Вспомнил бы раньше о существовании такого чуда расчудесного – татарской казачьей станицы – так, быть может, и в поход в Чуйскую степь позвал бы, и к разъездам по тракту приспособил. Но нет. Не вспомнил. Так что справедливо он ко мне отнесся. Заслужил, чего уж там. Ладно, хоть желающим подзаработать разрешил меня сопровождать. Ну и лошадок дал.
Тут ведь дорог нет. Здесь длинноногие кавалерийские скакуны только обузой станут. А такие вот – смешные то ли лошадки, то ли пони – самое то! Шаг за шагом, верста за верстой ложатся под широкие, не знавшие подков копыта.
В пять уже сумерки. Выехали с рассветом, проделали не больше десяти верст, но с зимой не шутят – пора разбивать лагерь. Сил еще полно. Ноги слегка устали, но все равно под пристальными взглядами татар-станичников и двоих пожилых казаков из антоновской сотни достаю топорик. Иду рубить лапник и сухостой на дрова.
Может быть, и зря. Может, и нужно было сесть на сброшенное седло и с надменным видом ожидать, когда для меня все приготовят. И не уверен, что, будь я все еще губернатором, именно так бы и не поступил. Невместно, едрешкин корень, для начальника…

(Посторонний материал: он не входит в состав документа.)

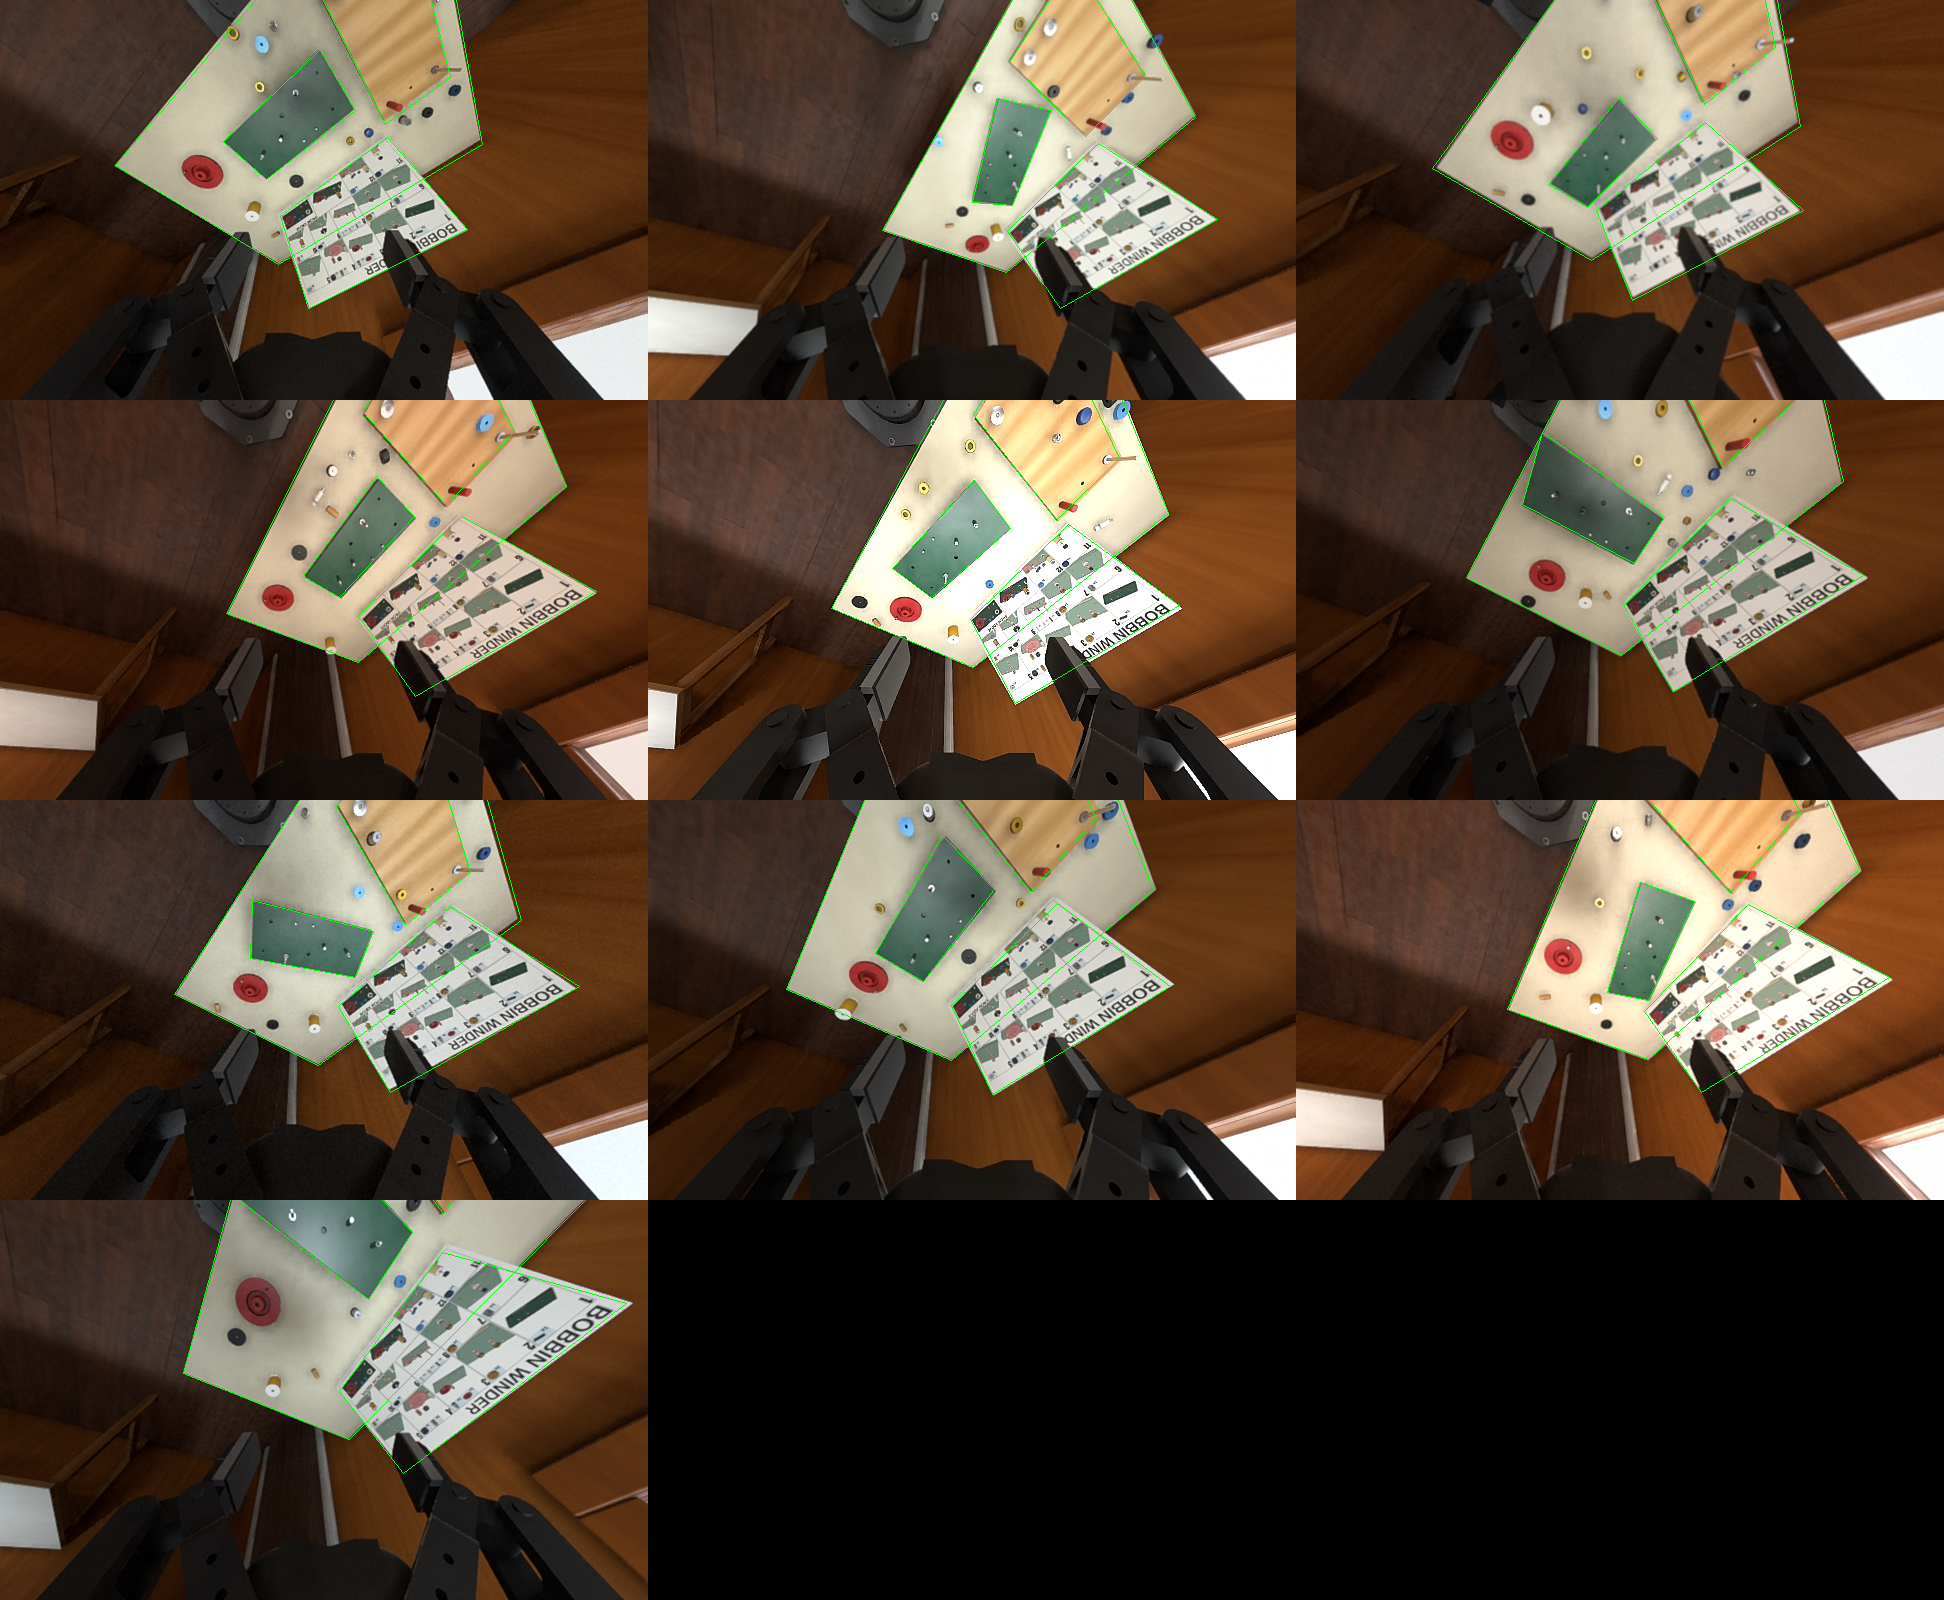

Ну теперь-то чего уж. Не начальник, не инвалид. Невелик труд махнуть десяток-другой раз остро отточенной железкой. Благо и ходить далеко, утопая по пояс в снегу, не нужно. И мохнатые черно-зеленые ели и рыжие, на корню засохшие елочки прямо на берегу.
Рашит уже управился с лошадьми. Животные умные – местную фауну отлично знают, а потому далеко от людей не отходят. Жуют свой ужин из надетых на морды торб. Иногда, прочищая ноздри от пыли и шелухи, забавно пофыркивают.
Мох, железная палочка с насечкой – вроде простенького напильника – и камешек кремня. Загадочный, совершенно недоступный моему пониманию набор. И каждый раз, наблюдая за тем, как ловко казаки умудряются разводить этим приспособлением костры, удивляюсь. Я и спичками-то не с первого раза, если без бересты или заранее приготовленной бумаги.
Уже когда спальные места были готовы и костер горел, догадался – мы далеко не первые выбрали это местечко для привала. Слишком уж удачно лежали бревна вокруг кострища, а на окрестных деревьях встречались следы топора.
– Промысловики тут чуть не все лето стоят, – достаточно чисто, на русском, подтвердил мою догадку Рашит. – Грибы, ягоды. Если вода высокая – лес рубят.
– А что же инспекторы? – удивился я. По простоте душевной считал, будто все лесные богатства здесь давно учтены и вырубка без «билета» невозможна.
– Черный лес, – пожал плечами татарин. И добавил с усмешкой еще что-то на родном языке: – Бу урманда пицен ери.
– Леший злой тут живет, – вроде как перевел один из казаков и тоже рассмеялся. – Мешает деревья считать.
Это означало, как я понял, что по доброй воле лесные инспекторы сюда и не суются. Глупо погибнуть «в медвежьих лапах» из-за десятка бревен. Да и нет здесь так называемого делового леса. Березы, ели. Вдоль рек и ручьев – тальник или ива. По сырым оврагам – осина. Кедровые боры – большая редкость, да и не трогают их туземцы. Лиственницы – тоже мало, а сосен и не сыскать вовсе. Это там, к северу, или к западу, вдоль Томи и Оби – огромные пока еще, совсем чуточку обкусанные по опушкам величественные боры. На километры тянущиеся вдоль главных транспортных артерий. Исправно снабжающие местных жителей древесиной и на постройки, и на корабли с баржами, и дровами, конечно.
Ружья-спенсерки у казаков и какое-то дульнозарядное недоразумение у татар – в пределах вытянутой руки. Поужинали традиционной кашей с кусочками солонины и стали устраиваться спать. И о ночных дежурствах никто даже не заговаривал. Зачем, если есть две широкогрудые собаки? Мелочь лесная и сама к людям не полезет, а что-то серьезное псы встретят. Сами не справятся – не дай бог шатун, – тогда только людей будить станут.